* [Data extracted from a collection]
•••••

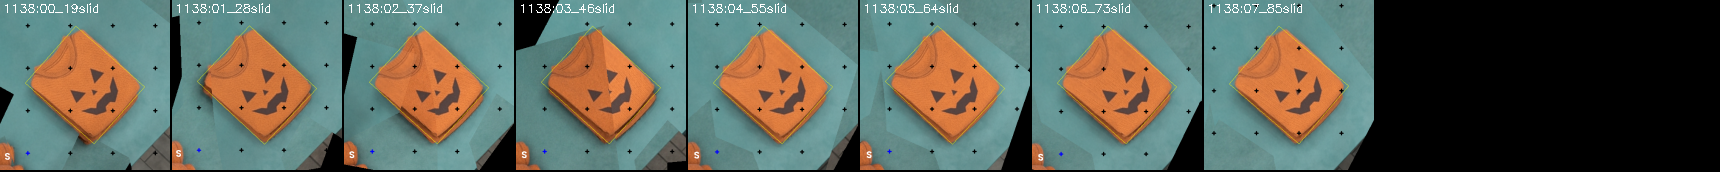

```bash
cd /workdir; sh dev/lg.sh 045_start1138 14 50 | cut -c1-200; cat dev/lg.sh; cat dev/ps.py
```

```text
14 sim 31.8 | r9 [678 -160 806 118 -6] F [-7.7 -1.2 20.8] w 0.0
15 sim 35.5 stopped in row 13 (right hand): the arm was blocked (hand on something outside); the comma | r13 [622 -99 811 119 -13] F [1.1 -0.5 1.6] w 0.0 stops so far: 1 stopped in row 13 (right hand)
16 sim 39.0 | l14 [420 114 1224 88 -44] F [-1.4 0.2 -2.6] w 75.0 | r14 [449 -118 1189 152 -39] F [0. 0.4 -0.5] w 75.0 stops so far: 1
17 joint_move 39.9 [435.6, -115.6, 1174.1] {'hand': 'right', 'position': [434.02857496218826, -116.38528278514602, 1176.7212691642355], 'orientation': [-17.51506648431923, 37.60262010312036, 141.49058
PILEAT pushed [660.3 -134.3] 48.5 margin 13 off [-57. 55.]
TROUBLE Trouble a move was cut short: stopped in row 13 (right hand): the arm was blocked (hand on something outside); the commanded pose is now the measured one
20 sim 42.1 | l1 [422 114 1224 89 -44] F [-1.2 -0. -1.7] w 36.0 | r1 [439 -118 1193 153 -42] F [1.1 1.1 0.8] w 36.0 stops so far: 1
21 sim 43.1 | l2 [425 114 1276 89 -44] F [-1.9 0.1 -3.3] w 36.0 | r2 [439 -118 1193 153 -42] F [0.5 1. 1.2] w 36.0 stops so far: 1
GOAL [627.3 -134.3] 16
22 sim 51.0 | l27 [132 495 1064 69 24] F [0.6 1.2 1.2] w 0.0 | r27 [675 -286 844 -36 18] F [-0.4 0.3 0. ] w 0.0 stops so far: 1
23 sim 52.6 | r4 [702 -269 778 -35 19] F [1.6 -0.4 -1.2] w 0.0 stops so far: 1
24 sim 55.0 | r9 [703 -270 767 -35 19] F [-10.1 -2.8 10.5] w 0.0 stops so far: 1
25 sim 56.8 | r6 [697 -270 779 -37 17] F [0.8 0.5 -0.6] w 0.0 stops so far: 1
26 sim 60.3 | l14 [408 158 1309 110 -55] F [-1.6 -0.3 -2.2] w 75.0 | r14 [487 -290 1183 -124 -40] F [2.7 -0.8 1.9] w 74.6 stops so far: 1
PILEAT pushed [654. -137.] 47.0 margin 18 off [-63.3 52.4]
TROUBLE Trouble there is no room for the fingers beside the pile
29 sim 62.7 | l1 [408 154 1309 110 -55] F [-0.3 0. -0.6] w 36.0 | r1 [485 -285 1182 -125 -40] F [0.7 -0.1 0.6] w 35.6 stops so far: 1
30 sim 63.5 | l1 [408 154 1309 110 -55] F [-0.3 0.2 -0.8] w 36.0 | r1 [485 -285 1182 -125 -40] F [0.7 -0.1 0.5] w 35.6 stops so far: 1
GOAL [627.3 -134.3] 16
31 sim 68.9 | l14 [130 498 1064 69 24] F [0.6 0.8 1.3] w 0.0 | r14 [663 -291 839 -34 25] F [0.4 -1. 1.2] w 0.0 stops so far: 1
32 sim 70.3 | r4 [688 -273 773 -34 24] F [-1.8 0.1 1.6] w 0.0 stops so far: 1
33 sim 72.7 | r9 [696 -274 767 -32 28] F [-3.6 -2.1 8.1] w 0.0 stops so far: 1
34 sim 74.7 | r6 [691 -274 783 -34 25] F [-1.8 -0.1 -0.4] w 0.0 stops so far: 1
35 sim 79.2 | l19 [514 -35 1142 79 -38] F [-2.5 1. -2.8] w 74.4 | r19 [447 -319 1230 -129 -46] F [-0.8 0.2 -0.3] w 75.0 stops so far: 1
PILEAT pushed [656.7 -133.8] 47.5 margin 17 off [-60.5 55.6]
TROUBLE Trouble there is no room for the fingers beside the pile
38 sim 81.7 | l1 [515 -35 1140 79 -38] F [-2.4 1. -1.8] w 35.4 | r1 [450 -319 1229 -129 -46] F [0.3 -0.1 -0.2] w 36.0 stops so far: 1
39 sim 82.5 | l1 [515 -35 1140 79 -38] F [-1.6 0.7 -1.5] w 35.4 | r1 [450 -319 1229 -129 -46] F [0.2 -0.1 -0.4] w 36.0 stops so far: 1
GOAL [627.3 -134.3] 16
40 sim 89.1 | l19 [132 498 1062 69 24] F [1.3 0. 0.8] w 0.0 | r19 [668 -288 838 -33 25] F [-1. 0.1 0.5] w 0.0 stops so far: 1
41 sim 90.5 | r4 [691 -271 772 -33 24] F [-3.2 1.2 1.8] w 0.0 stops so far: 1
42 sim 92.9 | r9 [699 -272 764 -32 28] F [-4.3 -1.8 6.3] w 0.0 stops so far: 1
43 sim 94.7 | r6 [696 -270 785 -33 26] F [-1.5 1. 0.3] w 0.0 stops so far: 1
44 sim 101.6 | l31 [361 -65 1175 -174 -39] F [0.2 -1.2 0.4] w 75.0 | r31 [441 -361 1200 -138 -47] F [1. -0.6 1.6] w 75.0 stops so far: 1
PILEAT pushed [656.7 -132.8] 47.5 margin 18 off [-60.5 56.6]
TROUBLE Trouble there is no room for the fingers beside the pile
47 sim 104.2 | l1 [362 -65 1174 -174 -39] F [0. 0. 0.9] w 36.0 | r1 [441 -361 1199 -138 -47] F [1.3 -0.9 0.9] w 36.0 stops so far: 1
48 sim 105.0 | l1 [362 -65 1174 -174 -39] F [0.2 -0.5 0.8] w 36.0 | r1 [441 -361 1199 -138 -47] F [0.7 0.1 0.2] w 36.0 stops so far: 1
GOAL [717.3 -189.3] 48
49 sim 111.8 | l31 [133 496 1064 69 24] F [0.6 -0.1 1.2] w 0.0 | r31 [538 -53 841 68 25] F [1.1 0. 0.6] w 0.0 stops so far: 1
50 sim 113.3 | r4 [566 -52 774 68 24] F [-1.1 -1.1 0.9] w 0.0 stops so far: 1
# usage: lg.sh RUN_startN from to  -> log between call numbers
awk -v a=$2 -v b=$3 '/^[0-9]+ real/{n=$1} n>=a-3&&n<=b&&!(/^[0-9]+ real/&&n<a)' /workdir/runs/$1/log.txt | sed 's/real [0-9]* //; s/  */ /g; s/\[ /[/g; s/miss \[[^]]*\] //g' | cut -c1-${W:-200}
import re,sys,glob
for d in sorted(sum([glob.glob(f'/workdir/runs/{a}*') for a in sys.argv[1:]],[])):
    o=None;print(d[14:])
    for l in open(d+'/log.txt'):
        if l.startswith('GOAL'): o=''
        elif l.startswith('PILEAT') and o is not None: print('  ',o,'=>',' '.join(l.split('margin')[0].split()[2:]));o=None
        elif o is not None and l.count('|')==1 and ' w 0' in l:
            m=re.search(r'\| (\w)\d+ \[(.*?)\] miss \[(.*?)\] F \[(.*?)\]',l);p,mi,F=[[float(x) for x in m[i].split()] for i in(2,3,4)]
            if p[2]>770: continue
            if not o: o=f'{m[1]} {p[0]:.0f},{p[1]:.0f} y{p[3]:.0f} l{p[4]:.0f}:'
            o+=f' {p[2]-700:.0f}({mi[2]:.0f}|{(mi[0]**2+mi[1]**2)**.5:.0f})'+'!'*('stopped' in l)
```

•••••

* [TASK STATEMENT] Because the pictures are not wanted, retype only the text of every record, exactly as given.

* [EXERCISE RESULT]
```bash
cd /workdir; sh dev/lg.sh 045_start1138 14 50 | cut -c1-200; cat dev/lg.sh; cat dev/ps.py
```

```text
14 sim 31.8 | r9 [678 -160 806 118 -6] F [-7.7 -1.2 20.8] w 0.0
15 sim 35.5 stopped in row 13 (right hand): the arm was blocked (hand on something outside); the comma | r13 [622 -99 811 119 -13] F [1.1 -0.5 1.6] w 0.0 stops so far: 1 stopped in row 13 (right hand)
16 sim 39.0 | l14 [420 114 1224 88 -44] F [-1.4 0.2 -2.6] w 75.0 | r14 [449 -118 1189 152 -39] F [0. 0.4 -0.5] w 75.0 stops so far: 1
17 joint_move 39.9 [435.6, -115.6, 1174.1] {'hand': 'right', 'position': [434.02857496218826, -116.38528278514602, 1176.7212691642355], 'orientation': [-17.51506648431923, 37.60262010312036, 141.49058
PILEAT pushed [660.3 -134.3] 48.5 margin 13 off [-57. 55.]
TROUBLE Trouble a move was cut short: stopped in row 13 (right hand): the arm was blocked (hand on something outside); the commanded pose is now the measured one
20 sim 42.1 | l1 [422 114 1224 89 -44] F [-1.2 -0. -1.7] w 36.0 | r1 [439 -118 1193 153 -42] F [1.1 1.1 0.8] w 36.0 stops so far: 1
21 sim 43.1 | l2 [425 114 1276 89 -44] F [-1.9 0.1 -3.3] w 36.0 | r2 [439 -118 1193 153 -42] F [0.5 1. 1.2] w 36.0 stops so far: 1
GOAL [627.3 -134.3] 16
22 sim 51.0 | l27 [132 495 1064 69 24] F [0.6 1.2 1.2] w 0.0 | r27 [675 -286 844 -36 18] F [-0.4 0.3 0. ] w 0.0 stops so far: 1
23 sim 52.6 | r4 [702 -269 778 -35 19] F [1.6 -0.4 -1.2] w 0.0 stops so far: 1
24 sim 55.0 | r9 [703 -270 767 -35 19] F [-10.1 -2.8 10.5] w 0.0 stops so far: 1
25 sim 56.8 | r6 [697 -270 779 -37 17] F [0.8 0.5 -0.6] w 0.0 stops so far: 1
26 sim 60.3 | l14 [408 158 1309 110 -55] F [-1.6 -0.3 -2.2] w 75.0 | r14 [487 -290 1183 -124 -40] F [2.7 -0.8 1.9] w 74.6 stops so far: 1
PILEAT pushed [654. -137.] 47.0 margin 18 off [-63.3 52.4]
TROUBLE Trouble there is no room for the fingers beside the pile
29 sim 62.7 | l1 [408 154 1309 110 -55] F [-0.3 0. -0.6] w 36.0 | r1 [485 -285 1182 -125 -40] F [0.7 -0.1 0.6] w 35.6 stops so far: 1
30 sim 63.5 | l1 [408 154 1309 110 -55] F [-0.3 0.2 -0.8] w 36.0 | r1 [485 -285 1182 -125 -40] F [0.7 -0.1 0.5] w 35.6 stops so far: 1
GOAL [627.3 -134.3] 16
31 sim 68.9 | l14 [130 498 1064 69 24] F [0.6 0.8 1.3] w 0.0 | r14 [663 -291 839 -34 25] F [0.4 -1. 1.2] w 0.0 stops so far: 1
32 sim 70.3 | r4 [688 -273 773 -34 24] F [-1.8 0.1 1.6] w 0.0 stops so far: 1
33 sim 72.7 | r9 [696 -274 767 -32 28] F [-3.6 -2.1 8.1] w 0.0 stops so far: 1
34 sim 74.7 | r6 [691 -274 783 -34 25] F [-1.8 -0.1 -0.4] w 0.0 stops so far: 1
35 sim 79.2 | l19 [514 -35 1142 79 -38] F [-2.5 1. -2.8] w 74.4 | r19 [447 -319 1230 -129 -46] F [-0.8 0.2 -0.3] w 75.0 stops so far: 1
PILEAT pushed [656.7 -133.8] 47.5 margin 17 off [-60.5 55.6]
TROUBLE Trouble there is no room for the fingers beside the pile
38 sim 81.7 | l1 [515 -35 1140 79 -38] F [-2.4 1. -1.8] w 35.4 | r1 [450 -319 1229 -129 -46] F [0.3 -0.1 -0.2] w 36.0 stops so far: 1
39 sim 82.5 | l1 [515 -35 1140 79 -38] F [-1.6 0.7 -1.5] w 35.4 | r1 [450 -319 1229 -129 -46] F [0.2 -0.1 -0.4] w 36.0 stops so far: 1
GOAL [627.3 -134.3] 16
40 sim 89.1 | l19 [132 498 1062 69 24] F [1.3 0. 0.8] w 0.0 | r19 [668 -288 838 -33 25] F [-1. 0.1 0.5] w 0.0 stops so far: 1
41 sim 90.5 | r4 [691 -271 772 -33 24] F [-3.2 1.2 1.8] w 0.0 stops so far: 1
42 sim 92.9 | r9 [699 -272 764 -32 28] F [-4.3 -1.8 6.3] w 0.0 stops so far: 1
43 sim 94.7 | r6 [696 -270 785 -33 26] F [-1.5 1. 0.3] w 0.0 stops so far: 1
44 sim 101.6 | l31 [361 -65 1175 -174 -39] F [0.2 -1.2 0.4] w 75.0 | r31 [441 -361 1200 -138 -47] F [1. -0.6 1.6] w 75.0 stops so far: 1
PILEAT pushed [656.7 -132.8] 47.5 margin 18 off [-60.5 56.6]
TROUBLE Trouble there is no room for the fingers beside the pile
47 sim 104.2 | l1 [362 -65 1174 -174 -39] F [0. 0. 0.9] w 36.0 | r1 [441 -361 1199 -138 -47] F [1.3 -0.9 0.9] w 36.0 stops so far: 1
48 sim 105.0 | l1 [362 -65 1174 -174 -39] F [0.2 -0.5 0.8] w 36.0 | r1 [441 -361 1199 -138 -47] F [0.7 0.1 0.2] w 36.0 stops so far: 1
GOAL [717.3 -189.3] 48
49 sim 111.8 | l31 [133 496 1064 69 24] F [0.6 -0.1 1.2] w 0.0 | r31 [538 -53 841 68 25] F [1.1 0. 0.6] w 0.0 stops so far: 1
50 sim 113.3 | r4 [566 -52 774 68 24] F [-1.1 -1.1 0.9] w 0.0 stops so far: 1
# usage: lg.sh RUN_startN from to  -> log between call numbers
awk -v a=$2 -v b=$3 '/^[0-9]+ real/{n=$1} n>=a-3&&n<=b&&!(/^[0-9]+ real/&&n<a)' /workdir/runs/$1/log.txt | sed 's/real [0-9]* //; s/  */ /g; s/\[ /[/g; s/miss \[[^]]*\] //g' | cut -c1-${W:-200}
import re,sys,glob
for d in sorted(sum([glob.glob(f'/workdir/runs/{a}*') for a in sys.argv[1:]],[])):
    o=None;print(d[14:])
    for l in open(d+'/log.txt'):
        if l.startswith('GOAL'): o=''
        elif l.startswith('PILEAT') and o is not None: print('  ',o,'=>',' '.join(l.split('margin')[0].split()[2:]));o=None
        elif o is not None and l.count('|')==1 and ' w 0' in l:
            m=re.search(r'\| (\w)\d+ \[(.*?)\] miss \[(.*?)\] F \[(.*?)\]',l);p,mi,F=[[float(x) for x in m[i].split()] for i in(2,3,4)]
            if p[2]>770: continue
            if not o: o=f'{m[1]} {p[0]:.0f},{p[1]:.0f} y{p[3]:.0f} l{p[4]:.0f}:'
            o+=f' {p[2]-700:.0f}({mi[2]:.0f}|{(mi[0]**2+mi[1]**2)**.5:.0f})'+'!'*('stopped' in l)
```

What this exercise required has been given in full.